The issuance of the Debentures pursuant to the Offering (and, if applicable, the underlying common shares of the Company ("Common Shares") and Common Share purchase warrants (the "Warrants") comprising the units (the "Units") upon conversion of the Debentures) shall be completed on a private placement and prospectus exempt basis, as applicable, such that the issuances are (or in the case of any underlying Common Shares or Warrants, shall be) exempt from any applicable prospectus and securities registration requirements.

The Debentures will mature three (3) years following the date of issuance (the "Maturity Date") and will bear interest at an interest rate of three percent (3%) per annum, commencing on December 31, 2024, (i) in cash; or (ii) the equivalent value in Common Shares based on a price per Common Share of $0.10 per Common Share. The holder of a Debenture will have the right, from time to time and at any time after the date of issuance, to the Maturity Date, to convert all or any portion of the outstanding principal amount into Units, at a conversion price of $0.10 per Unit (the "Conversion Price"), subject to adjustment as herein provided. Each Unit shall be comprised of one Common Share and one Warrant. Each Warrant shall entitle the holder thereof to acquire one Common Share at a price of $0.15 per Common Share until the date that is the third year from the date of issuance of the Debenture.

Pursuant to applicable Canadian securities laws, the Debentures as well as any underlying Common Shares or Warrants to be issued upon conversion or exchange of these securities, are subject to a hold period of four months and one day. The Offering remains subject to the final approval of the Canadian Securities Exchange.

In addition, the Company announces that effective October 1, 2024, Mr. Radovan Danilovsky has resigned as the Corporate Secretary of the Company. Mr. Danilovsky will remain as a director and the Chief Financial Officer.

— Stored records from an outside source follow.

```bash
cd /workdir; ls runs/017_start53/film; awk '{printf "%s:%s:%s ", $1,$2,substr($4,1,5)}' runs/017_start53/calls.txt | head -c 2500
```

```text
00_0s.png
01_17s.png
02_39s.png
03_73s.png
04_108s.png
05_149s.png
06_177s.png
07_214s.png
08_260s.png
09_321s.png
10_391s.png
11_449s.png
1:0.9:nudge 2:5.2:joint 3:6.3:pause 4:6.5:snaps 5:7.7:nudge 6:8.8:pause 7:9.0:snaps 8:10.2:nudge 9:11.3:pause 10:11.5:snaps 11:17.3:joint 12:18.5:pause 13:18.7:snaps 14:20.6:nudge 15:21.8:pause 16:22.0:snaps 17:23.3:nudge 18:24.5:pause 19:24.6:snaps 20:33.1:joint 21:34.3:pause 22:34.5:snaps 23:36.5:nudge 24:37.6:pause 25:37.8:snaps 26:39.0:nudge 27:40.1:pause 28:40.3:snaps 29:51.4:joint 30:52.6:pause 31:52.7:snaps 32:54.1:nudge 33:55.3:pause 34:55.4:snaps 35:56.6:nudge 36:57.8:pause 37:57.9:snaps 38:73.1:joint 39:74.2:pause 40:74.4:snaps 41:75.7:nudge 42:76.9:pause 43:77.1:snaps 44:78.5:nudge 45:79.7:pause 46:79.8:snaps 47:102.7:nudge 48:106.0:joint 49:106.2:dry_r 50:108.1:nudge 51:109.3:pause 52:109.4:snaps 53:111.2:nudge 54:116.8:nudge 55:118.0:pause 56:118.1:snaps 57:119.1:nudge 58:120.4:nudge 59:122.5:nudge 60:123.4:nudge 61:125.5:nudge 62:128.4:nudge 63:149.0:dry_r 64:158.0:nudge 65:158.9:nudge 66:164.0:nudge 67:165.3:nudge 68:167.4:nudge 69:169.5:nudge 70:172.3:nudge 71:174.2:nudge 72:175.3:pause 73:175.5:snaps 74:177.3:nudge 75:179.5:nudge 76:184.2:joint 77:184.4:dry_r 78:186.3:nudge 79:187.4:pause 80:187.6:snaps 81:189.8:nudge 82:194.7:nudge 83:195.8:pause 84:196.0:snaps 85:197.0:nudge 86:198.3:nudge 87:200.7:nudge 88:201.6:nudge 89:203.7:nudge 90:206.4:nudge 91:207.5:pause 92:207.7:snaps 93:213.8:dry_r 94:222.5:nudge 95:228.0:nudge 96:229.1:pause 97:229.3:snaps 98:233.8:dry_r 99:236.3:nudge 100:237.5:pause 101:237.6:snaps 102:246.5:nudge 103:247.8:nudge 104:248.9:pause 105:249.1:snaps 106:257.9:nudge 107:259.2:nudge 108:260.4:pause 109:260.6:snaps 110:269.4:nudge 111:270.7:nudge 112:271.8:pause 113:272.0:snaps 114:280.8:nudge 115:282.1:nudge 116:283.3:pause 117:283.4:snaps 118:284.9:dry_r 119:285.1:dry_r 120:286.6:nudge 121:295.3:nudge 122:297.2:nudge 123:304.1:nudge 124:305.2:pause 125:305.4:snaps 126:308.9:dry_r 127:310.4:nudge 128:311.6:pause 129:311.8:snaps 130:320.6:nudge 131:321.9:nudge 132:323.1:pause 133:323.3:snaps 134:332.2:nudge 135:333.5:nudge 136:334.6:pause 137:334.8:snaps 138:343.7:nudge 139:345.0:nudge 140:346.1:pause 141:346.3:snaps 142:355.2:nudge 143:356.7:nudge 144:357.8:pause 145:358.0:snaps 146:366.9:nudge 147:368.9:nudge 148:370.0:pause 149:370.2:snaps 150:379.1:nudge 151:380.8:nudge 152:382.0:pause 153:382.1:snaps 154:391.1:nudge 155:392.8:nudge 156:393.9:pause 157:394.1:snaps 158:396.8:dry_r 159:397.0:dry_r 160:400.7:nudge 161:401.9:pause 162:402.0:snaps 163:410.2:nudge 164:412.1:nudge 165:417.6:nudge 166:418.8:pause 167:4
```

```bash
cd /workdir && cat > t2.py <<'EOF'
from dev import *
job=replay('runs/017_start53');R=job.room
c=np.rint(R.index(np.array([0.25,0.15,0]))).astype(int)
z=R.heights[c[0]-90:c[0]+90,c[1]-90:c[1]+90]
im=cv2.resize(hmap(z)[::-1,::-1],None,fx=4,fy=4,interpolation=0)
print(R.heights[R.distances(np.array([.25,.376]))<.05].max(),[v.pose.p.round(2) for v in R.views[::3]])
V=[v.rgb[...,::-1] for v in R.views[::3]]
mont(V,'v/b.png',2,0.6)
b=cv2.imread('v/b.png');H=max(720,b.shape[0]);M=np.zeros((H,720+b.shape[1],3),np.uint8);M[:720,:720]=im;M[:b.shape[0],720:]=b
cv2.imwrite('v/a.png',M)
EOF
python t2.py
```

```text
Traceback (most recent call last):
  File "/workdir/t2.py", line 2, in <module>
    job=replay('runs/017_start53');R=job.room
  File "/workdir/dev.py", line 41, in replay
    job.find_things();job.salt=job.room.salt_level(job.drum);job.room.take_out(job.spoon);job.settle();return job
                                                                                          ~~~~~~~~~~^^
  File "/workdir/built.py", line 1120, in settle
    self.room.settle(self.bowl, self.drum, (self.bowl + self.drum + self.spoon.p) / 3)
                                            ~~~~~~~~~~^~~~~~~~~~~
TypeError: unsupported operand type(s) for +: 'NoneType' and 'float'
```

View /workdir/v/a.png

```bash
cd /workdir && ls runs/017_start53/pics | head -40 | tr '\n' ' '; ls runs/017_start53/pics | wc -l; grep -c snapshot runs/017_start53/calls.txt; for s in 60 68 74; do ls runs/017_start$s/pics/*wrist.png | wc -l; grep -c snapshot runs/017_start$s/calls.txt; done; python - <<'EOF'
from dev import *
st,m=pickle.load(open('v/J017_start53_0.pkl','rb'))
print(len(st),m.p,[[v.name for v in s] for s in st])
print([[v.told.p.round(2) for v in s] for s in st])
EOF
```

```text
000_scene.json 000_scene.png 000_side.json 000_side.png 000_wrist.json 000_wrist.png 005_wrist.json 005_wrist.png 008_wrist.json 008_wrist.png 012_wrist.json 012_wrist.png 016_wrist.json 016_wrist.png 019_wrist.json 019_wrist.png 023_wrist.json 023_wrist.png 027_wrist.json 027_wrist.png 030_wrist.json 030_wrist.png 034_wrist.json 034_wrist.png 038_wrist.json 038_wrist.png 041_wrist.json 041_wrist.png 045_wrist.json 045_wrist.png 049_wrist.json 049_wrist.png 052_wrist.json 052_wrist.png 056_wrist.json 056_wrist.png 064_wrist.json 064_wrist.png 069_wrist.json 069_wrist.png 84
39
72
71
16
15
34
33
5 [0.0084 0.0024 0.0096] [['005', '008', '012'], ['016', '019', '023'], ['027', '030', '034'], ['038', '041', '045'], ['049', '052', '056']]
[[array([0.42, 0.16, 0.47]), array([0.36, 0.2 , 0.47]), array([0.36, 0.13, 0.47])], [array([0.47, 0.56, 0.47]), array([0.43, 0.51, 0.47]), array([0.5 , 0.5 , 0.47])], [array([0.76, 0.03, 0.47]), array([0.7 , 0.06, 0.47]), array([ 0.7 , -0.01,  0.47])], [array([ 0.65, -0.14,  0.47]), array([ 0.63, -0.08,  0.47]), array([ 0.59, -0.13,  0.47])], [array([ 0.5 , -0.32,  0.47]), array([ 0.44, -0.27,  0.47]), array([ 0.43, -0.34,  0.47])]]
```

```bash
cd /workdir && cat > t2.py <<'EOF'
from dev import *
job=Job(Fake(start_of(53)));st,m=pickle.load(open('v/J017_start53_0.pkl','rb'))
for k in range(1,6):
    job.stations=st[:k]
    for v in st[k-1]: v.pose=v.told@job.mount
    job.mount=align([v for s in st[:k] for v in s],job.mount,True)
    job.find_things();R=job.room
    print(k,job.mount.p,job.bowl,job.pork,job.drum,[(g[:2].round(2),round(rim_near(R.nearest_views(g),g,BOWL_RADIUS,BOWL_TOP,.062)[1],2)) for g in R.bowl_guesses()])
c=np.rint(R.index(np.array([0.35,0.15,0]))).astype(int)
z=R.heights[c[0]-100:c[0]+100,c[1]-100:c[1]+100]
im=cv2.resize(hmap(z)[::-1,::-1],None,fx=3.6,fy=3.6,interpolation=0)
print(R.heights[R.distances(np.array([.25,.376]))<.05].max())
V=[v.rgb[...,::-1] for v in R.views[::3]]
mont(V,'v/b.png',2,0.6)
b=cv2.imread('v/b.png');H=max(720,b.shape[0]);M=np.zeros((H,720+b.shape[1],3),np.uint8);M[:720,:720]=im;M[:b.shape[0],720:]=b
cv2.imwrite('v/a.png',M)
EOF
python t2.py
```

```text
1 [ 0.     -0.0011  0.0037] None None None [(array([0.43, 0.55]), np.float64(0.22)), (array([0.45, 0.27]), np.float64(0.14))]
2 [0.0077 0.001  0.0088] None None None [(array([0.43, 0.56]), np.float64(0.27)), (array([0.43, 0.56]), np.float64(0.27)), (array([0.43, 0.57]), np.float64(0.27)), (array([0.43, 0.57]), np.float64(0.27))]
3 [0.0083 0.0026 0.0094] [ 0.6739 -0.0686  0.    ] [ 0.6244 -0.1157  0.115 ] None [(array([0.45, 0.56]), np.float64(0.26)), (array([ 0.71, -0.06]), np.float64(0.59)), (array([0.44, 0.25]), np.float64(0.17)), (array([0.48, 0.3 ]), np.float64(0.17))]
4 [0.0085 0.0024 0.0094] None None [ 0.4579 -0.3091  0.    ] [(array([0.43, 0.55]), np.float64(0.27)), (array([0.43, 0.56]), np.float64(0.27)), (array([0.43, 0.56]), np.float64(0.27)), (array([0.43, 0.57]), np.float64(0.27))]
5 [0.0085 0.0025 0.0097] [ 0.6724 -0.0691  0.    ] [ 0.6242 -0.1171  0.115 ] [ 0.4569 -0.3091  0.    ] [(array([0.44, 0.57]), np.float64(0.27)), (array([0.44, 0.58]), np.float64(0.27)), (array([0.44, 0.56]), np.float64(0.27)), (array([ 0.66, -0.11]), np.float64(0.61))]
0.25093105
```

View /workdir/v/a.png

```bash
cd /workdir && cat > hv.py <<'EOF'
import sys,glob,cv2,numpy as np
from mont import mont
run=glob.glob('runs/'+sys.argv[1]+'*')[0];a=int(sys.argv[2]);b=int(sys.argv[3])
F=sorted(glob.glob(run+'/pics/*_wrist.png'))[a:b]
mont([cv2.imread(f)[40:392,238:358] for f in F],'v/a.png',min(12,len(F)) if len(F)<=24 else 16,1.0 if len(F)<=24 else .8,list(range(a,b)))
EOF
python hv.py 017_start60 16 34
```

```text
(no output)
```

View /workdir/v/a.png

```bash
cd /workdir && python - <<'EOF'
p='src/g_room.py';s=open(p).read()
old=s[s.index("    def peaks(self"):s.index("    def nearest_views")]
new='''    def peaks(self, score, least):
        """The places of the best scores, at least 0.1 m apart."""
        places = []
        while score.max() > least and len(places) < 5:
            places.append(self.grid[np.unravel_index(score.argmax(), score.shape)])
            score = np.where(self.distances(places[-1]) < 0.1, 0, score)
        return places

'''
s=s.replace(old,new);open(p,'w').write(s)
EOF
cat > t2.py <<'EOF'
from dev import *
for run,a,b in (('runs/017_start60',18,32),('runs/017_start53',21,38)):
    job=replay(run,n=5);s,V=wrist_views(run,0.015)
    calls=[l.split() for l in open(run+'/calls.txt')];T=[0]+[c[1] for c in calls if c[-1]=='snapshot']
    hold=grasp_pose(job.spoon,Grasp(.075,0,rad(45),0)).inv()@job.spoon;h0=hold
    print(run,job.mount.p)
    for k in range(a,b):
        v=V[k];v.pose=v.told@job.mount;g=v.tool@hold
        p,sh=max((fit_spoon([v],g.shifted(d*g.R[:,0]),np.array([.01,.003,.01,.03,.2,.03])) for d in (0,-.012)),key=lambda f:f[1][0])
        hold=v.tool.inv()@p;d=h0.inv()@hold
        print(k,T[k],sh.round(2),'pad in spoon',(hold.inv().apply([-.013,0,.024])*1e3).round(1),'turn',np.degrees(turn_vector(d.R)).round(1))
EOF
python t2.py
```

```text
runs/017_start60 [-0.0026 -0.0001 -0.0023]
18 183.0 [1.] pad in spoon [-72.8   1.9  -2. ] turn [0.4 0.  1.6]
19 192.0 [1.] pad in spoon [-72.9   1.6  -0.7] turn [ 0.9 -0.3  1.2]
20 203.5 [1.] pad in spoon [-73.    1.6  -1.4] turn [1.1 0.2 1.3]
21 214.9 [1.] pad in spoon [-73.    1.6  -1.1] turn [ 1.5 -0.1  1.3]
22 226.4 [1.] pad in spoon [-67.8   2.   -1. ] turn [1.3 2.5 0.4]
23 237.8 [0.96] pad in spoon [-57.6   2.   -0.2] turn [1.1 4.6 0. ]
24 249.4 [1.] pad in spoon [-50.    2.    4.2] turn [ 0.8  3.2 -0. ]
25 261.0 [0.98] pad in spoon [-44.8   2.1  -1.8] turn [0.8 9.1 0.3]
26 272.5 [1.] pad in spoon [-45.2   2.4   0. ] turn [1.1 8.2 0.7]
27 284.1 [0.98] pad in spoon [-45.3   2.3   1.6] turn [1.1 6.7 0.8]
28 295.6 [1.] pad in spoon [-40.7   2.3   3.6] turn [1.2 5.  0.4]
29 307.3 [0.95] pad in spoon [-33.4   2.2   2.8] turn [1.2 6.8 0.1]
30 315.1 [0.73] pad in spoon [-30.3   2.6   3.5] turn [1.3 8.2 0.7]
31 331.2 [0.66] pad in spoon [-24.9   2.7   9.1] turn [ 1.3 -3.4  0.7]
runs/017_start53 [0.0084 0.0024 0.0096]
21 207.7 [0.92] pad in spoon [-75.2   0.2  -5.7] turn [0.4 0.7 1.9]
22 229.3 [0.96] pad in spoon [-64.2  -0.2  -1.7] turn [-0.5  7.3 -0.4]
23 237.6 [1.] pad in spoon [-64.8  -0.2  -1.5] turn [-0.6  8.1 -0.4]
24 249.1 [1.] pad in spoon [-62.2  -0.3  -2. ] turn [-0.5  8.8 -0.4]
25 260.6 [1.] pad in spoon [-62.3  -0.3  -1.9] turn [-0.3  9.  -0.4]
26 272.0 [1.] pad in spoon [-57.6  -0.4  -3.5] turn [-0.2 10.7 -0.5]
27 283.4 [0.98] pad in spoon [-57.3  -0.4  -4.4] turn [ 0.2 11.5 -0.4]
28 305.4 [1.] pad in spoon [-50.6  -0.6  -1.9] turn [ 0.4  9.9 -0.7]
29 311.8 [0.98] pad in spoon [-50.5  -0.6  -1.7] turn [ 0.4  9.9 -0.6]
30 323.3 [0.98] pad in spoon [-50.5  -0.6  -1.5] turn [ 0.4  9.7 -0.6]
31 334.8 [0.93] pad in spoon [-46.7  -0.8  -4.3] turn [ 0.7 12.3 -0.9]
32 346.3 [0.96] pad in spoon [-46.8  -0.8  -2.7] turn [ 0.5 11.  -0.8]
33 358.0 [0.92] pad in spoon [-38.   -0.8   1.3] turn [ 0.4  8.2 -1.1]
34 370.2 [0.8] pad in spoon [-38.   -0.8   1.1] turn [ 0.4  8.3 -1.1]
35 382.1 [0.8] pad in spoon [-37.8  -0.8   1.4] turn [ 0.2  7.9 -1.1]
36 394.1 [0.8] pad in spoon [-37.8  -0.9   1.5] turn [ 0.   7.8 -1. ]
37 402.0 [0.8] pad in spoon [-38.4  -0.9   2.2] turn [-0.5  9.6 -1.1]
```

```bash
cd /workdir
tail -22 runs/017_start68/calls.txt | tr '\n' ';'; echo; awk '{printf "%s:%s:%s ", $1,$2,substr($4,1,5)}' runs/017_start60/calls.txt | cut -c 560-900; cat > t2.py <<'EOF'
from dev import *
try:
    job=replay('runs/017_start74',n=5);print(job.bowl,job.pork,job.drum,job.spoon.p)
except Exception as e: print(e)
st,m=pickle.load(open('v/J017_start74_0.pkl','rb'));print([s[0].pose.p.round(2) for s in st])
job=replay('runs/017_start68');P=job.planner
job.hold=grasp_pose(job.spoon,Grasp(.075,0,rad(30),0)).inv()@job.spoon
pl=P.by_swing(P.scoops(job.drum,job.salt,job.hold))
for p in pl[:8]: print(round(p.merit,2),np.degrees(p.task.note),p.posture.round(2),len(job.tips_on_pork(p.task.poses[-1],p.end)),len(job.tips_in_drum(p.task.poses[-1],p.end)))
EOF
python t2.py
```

In addition, Ms. Carly Burk has been appointed the Corporate Secretary of the Company. Ms. Burk practices general corporate and securities law for both public and private issuers and advises on a variety of transactions including private placements, public offerings, M&A and continuous disclosure obligations. Ms. Burk holds a Bachelor of Laws from the University of Southampton, a Certificate of Qualification from the Federation of Law Societies and a Bachelor of Arts (Honours) from Carleton University. Ms. Burk serves as an officer and/or director of several public and private entities.